La vorrei, lo confesso.
Una bolla trasparente in cui guadare il mio futuro. Perchè questa sensazione di incertezza mi uccide. O comunque favorisce l'ulcera. Perchè sento una specie di tarlo all'altezza dello stomaco, che giorno e notte scava, scava.
Questo periodo, in cui non ho altro da fare oltre la tesi, favorisce le più disparate riflessioni sul mio futuro.
C'è una pubblicità (abbastanza razzista per i miei gusti) in cui si dice che per le donne africane la parola "futuro" è la più difficile da scrivere (e a questo punto compare la rassicurante guida di una mano bianca...). Ecco, con le debite distanze, credo che la parola "futuro" sia difficile da scrivere un pò per tutti.
Perchè un giovane laureando si sente abbastanza smarrito, può permettersi di costruirsi delle speranze, delle aspettative. E poi?
Cioè, certe aspettative come si realizzano? Chi ci spiega come si fa?
Posso anche immaginare dove sarò l'anno prossimo (perchè proprio non riesco ad immaginare dove sarò tra 10 anni...), ma dato il TRM (tasso di realizzazione medio) delle mie aspettative, forse dovrei studiare un piano B di riserva...
Che poi mi sento sempre in imbarazzo quando mi chiedono "cosa farai dopo la laurea?" (nota bene: "cosa farai" non "cosa vorresti fare", come se il futuro prossimo fosse una certezza...) perchè ci sono sostanzialmente due cose che vorrei fare dopo la laurea, ma sono entrambe speranze sfocate, deboli fiammelle che bruciano solo nel mio stomaco, e che figura da presuntuosa ci faccio se non si realizzano?

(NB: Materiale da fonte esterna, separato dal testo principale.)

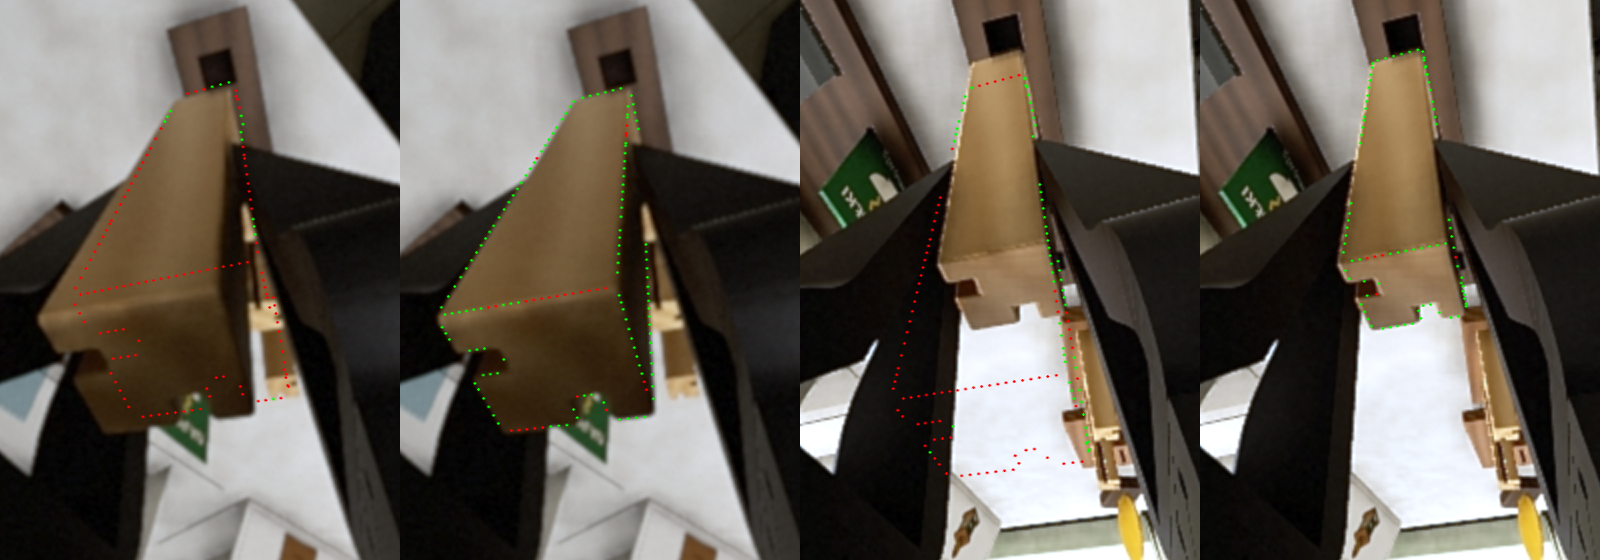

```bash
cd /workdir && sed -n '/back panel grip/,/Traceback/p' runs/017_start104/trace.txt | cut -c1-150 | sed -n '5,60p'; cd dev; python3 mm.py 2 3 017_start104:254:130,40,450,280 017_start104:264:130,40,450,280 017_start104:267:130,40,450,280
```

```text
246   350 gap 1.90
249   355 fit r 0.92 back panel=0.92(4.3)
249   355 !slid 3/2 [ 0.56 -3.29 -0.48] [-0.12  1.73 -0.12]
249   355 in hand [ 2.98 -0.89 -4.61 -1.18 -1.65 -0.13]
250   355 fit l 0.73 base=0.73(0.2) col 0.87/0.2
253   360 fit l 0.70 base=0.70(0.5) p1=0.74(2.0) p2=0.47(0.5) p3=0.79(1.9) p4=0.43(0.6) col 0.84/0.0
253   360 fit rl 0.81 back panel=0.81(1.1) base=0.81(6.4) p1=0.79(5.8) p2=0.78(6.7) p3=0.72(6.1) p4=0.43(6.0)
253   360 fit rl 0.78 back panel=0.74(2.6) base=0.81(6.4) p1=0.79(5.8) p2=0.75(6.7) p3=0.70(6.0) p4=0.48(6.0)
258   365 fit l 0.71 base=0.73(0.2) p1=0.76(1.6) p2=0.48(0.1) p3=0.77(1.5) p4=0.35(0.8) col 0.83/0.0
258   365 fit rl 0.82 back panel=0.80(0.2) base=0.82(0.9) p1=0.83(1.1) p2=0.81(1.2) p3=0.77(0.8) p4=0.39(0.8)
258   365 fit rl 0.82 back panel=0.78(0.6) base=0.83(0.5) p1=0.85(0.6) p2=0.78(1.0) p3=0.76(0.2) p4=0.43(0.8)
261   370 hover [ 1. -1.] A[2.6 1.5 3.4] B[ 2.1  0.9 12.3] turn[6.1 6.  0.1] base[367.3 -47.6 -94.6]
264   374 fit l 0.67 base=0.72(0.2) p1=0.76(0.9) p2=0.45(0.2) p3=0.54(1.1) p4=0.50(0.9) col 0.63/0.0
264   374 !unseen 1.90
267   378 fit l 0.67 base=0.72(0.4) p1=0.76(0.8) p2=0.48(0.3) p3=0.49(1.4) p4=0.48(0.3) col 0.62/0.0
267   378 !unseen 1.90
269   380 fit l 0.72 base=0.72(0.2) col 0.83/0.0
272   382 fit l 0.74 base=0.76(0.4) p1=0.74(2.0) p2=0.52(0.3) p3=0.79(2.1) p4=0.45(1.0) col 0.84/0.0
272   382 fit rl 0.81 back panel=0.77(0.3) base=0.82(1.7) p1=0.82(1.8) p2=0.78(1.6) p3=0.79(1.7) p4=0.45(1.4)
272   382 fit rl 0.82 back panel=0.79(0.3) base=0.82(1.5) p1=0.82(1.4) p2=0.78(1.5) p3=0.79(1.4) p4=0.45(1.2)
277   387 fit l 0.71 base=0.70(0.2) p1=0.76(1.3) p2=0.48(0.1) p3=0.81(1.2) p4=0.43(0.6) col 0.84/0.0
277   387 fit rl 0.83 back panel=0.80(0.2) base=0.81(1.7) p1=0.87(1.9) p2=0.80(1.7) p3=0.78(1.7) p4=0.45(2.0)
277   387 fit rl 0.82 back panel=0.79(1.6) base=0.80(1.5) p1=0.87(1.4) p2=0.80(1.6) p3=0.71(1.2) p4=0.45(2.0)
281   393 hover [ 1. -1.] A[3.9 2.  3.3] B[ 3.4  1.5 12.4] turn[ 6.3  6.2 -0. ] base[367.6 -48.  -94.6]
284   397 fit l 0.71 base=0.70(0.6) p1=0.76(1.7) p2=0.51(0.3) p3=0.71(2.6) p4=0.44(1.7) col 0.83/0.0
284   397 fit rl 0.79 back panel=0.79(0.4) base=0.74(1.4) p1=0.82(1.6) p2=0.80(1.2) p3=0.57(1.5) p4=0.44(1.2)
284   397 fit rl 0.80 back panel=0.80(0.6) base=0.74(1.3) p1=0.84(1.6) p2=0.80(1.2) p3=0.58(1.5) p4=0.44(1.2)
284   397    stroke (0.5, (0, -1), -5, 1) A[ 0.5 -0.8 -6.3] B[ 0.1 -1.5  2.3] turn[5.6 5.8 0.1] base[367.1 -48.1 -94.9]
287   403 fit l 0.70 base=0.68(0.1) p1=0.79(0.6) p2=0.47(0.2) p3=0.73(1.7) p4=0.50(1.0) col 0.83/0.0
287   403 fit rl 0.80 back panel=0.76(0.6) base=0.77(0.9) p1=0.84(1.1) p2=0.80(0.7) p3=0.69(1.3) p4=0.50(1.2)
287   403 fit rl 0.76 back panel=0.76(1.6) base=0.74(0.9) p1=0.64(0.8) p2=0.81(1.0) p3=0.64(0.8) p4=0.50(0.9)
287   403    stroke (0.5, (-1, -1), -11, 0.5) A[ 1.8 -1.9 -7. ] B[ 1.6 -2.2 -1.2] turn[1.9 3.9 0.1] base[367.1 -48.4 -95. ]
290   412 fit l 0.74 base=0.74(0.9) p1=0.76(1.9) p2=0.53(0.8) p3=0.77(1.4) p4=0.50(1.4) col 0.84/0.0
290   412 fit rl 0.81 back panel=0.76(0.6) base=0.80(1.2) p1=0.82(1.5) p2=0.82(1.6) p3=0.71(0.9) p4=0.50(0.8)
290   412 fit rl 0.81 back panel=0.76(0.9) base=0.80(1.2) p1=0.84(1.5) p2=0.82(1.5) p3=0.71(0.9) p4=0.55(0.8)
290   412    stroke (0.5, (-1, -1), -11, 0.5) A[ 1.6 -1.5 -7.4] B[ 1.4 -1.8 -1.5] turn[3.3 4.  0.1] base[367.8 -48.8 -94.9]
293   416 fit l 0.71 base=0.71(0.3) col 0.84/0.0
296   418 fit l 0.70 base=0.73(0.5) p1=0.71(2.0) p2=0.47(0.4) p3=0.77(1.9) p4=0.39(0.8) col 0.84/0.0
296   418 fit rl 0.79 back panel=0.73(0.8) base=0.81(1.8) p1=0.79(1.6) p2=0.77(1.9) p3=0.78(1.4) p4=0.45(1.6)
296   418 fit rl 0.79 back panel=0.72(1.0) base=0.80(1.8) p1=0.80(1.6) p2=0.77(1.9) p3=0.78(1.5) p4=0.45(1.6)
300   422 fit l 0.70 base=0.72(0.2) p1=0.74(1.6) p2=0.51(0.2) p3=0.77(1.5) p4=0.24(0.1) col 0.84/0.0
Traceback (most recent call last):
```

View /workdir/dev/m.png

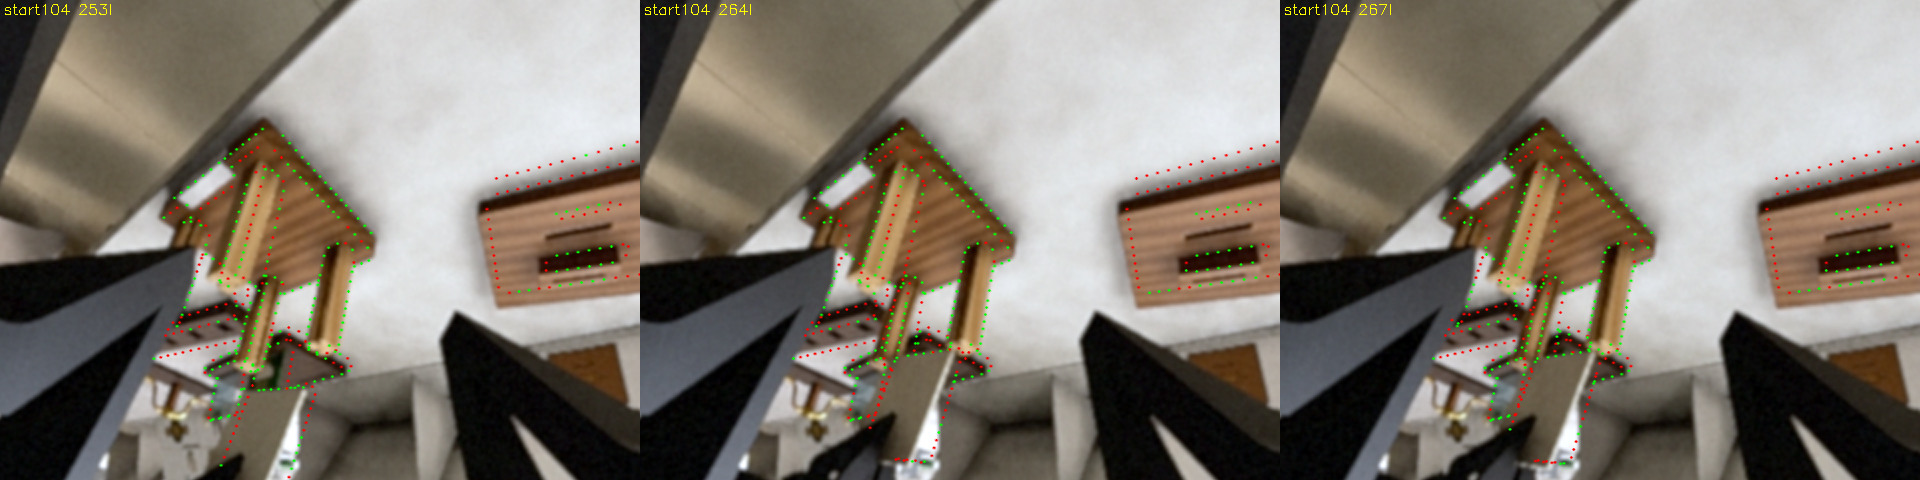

Tra qualche mese posterò su questo blog la risposta a tutte queste domande. Farò come un prestigiatore che indovina la carta scelta dal volontario. Metto le previsioni in una busta che aprirò intorno a dicembre prossimo. E allora saprò se una sfera di cristallo mi serve veramente o se sono in grado di realizzare il mio futuro senza averlo visto prima (perchè realizzare una cosa già vista è troppo facile...).
Nel frattempo cerco sempre qualcuno che creda in me. Perchè sono sempre più convinta che quella fiammella che brucia la bocca del mio stomaco (più o meno all'altezza del cardias- alla faccia tua, test di medicina) sia alimentata da potenzialità inespresse.